敷地の裏で馬を降り、シルトはタイヒと視線を合せた。
側近たちとヴァルムは、少し離れた場所で待たせてある。
「ここで待ちましょう! 王立騎士団に入団したばかりの頃、組んでいた騎士ですが、信用の出来る人ですから… 今は団長の執務を補佐していて、王宮の内情にも詳しいはずです」
タイヒの友人が来るのを静かに待つと…
しばらくしてマントを被った老騎士が現れ、タイヒが1人では無いと分かると警戒するように話し始めた。

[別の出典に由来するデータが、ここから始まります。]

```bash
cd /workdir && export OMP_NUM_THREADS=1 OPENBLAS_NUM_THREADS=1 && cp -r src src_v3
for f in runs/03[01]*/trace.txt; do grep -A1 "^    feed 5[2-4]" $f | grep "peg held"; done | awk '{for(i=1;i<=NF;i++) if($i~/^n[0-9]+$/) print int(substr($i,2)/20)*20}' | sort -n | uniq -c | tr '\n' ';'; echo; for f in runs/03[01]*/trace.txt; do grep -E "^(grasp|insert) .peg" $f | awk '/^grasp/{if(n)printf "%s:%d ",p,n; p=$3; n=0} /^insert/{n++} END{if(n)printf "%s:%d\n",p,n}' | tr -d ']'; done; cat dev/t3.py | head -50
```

「こちらも困っているのだタイヒ、副団長が捕縛されて、プファオ騎士団と共に、収監されているのだが…」
タイヒの友人は怒りを隠せない様子だ。
「何故、副団長が捕縛されなければならないのだ?!」
思わず隣で聞いていたシルトは口を挟んだ。
「アンタは誰だ?」
タイヒの友人は訝しげにたずね…
「シュナイエン辺境伯のシルト殿だ!」
すぐにタイヒが紹介すると…
「これは、失礼しました! 無礼をお許しください! 我々、王立騎士団もプファオ騎士団のように、北方で魔獣退治の経験を積んでいれば、このような苦境には立たずに済んだものを!! 本当に悔しい限りです!!」
老騎士は自分の胸に手を当て、シルトに礼儀正しくお辞儀をした。
「同じ騎士として、最前線で魔獣と戦う騎士たちに、心から同情している! この厳しい状況を何とかしたくて、私たちはここに来たのだ!」
自分よりも頭1つ分、小柄な老騎士の肩に手を置き、シルトは騎士の心に寄り添った。
「今の状況を話してくれ、もしかすると、力になれるかもしれない」
タイヒも話に加わり、友人を説得する。
「魔獣との戦いに慣れているプファオ騎士団の騎士を中心に、王立騎士団の騎士が組んで戦うことで、辛うじて食い止めることが出来ていたというのに、突然王宮から王太子の命令でプファオ騎士団を連れて行かれて…」
「王太子の命令か… リーラ公爵が王太子を完全に取り込んだ証拠だな」
シルトがつぶやくと、老騎士もうなずいた。
「主力の騎士たちを失い、残った我々王立騎士団だけでは対応できないと、少し前に戦場から戻り、副団長が王宮へ行き抗議したら、捕縛されたのだ!!」
老騎士は悔し涙を浮かべ、夢中で話し続けた。
魔窟の森の前で戦う仲間たちから、既に半数以上の騎士が、命を落としたという報告が、王立騎士団本部に幻鳥で届いているという。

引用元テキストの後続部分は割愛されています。